High-performance liquid chromatography assay with programmed flow elution for cisatracurium in human plasma: Application to pharmacokinetics in infants and children

• An HPLC-FLD method with programmed flow elution for the quantification of cisatracurium in human plasma was developed and fully validated.
• The programmed flow elution allowed the analysis to be performed within a short time.
• The ternary eluent method employed allowed complete separation of the analytes from the endogenous substances.
• Small volumes of plasma samples were required for sample preparation which was suited to infants and children patients.
• The developed HPLC method was suitable for the pharmacokinetic investigations in infants and children of cisatracurium after intravenous administration.

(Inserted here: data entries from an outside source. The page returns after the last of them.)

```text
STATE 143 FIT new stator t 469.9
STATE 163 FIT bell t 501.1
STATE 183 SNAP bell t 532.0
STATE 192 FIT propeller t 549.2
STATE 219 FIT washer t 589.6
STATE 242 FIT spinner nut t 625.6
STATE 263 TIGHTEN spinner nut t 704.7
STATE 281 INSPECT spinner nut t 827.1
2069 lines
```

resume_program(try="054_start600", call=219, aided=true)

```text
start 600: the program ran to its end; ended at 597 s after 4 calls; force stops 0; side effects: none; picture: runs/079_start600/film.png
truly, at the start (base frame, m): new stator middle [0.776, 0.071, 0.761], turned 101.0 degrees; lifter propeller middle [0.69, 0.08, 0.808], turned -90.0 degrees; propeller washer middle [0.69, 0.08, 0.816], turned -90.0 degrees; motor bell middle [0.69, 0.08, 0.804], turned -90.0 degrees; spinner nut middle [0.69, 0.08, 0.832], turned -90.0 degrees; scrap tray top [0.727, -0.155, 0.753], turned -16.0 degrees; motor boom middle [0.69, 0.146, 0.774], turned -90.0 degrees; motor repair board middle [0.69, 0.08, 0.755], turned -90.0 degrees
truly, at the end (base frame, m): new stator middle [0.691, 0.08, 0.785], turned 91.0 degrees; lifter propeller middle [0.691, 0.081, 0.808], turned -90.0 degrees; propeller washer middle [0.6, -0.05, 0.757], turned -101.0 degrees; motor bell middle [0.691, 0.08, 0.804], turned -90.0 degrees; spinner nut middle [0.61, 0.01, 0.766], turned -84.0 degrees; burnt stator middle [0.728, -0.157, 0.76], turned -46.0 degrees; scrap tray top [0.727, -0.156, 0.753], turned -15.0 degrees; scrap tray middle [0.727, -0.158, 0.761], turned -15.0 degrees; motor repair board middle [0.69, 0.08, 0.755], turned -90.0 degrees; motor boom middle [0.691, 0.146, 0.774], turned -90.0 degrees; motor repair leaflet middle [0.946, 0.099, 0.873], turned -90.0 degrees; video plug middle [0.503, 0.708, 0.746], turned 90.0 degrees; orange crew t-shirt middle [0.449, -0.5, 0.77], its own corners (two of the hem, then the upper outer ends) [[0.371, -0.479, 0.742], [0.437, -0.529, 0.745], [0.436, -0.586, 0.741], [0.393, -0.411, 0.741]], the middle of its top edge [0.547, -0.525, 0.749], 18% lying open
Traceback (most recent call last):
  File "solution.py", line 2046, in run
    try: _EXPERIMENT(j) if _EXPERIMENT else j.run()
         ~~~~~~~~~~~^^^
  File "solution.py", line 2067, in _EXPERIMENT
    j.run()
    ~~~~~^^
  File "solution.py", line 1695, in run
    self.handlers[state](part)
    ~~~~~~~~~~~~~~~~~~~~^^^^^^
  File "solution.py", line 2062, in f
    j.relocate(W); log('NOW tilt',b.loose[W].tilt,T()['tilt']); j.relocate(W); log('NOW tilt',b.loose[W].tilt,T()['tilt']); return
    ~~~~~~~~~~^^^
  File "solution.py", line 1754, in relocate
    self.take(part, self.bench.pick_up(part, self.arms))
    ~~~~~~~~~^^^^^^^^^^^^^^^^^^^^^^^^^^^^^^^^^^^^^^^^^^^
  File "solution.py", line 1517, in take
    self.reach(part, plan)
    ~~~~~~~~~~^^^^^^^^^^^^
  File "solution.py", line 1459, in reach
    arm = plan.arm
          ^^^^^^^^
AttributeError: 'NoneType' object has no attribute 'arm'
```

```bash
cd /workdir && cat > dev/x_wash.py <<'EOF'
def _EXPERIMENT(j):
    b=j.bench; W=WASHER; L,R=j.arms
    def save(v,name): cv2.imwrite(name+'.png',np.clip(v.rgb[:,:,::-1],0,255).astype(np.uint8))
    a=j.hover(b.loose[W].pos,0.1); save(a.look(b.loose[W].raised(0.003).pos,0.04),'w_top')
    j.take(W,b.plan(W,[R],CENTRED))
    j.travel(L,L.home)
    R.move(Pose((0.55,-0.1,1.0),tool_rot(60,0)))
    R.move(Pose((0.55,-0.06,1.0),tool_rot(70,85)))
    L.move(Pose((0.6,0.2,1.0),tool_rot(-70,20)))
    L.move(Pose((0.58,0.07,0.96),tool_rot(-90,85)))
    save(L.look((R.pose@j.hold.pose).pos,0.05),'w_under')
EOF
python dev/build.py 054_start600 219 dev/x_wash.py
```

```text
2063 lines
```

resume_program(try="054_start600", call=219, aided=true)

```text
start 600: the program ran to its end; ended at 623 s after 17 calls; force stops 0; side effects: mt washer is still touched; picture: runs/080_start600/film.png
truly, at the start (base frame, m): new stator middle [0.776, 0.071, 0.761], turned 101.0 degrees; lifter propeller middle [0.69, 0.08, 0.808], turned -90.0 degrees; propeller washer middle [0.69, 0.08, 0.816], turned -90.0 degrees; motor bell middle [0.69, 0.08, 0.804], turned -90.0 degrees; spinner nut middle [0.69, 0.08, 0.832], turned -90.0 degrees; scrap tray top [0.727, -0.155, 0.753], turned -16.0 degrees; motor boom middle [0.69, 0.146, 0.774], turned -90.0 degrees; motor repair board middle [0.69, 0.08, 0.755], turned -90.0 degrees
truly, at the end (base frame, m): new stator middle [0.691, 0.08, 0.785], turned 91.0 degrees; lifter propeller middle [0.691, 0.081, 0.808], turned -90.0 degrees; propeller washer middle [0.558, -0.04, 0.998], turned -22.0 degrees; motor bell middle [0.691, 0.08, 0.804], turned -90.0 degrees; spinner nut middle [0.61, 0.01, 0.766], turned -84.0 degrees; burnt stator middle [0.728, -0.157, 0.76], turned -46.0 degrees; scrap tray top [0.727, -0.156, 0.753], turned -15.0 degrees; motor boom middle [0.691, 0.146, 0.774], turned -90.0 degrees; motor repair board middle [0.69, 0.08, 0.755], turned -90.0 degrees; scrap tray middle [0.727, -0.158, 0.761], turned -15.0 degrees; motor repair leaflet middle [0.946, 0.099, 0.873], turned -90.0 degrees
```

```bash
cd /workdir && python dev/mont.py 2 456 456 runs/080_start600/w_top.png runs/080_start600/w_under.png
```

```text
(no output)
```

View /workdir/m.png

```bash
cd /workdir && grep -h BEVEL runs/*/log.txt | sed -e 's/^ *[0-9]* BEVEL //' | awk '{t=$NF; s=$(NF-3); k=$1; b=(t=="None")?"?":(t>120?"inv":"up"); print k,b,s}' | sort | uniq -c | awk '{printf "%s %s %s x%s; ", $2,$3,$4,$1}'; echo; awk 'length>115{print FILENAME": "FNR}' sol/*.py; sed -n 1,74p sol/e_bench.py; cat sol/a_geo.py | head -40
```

A high-performance liquid chromatography (HPLC) assay with fluorescence detection (FLD) for quantification of cisatracurium in human plasma was developed and fully validated. Liquid–liquid extraction was employed for sample preparation. The separation was carried out on a C18 column with ternary mobile phase composed of 30 mmol L−1 phosphate buffer (pH 3.0), acetonitrile and methanol (60:35:5, v/v/v). Verapamil was used as the internal standard. The isocratic elution with programmed flow rate was employed by setting at 0.8 mL min−1 from 0 to 3.5 min, 0.5 mL min−1 from 3.5 to 6 min, and 1.0 mL min−1 from 6 to 10 min. The fluorescence detection was performed at 236 nm for excitation and 324 nm for emission. The assay was linear from 50 to 2800 ng mL−1, with a detection limit of 12 ng mL−1. The correlation coefficient (r) for linear regression was 0.9997. The intra-day coefficients of variation (CVs) were less than 2.0%, and the inter-day CVs were less than 4.0%. The mean recoveries were in the range of 92.1–100.4%. The total HPLC run time was less than 10 min. The developed HPLC method was fast, simple, sensitive, accurate and suitable for studying the pharmacokinetics of cisatracurium in infants and children after intravenous administration.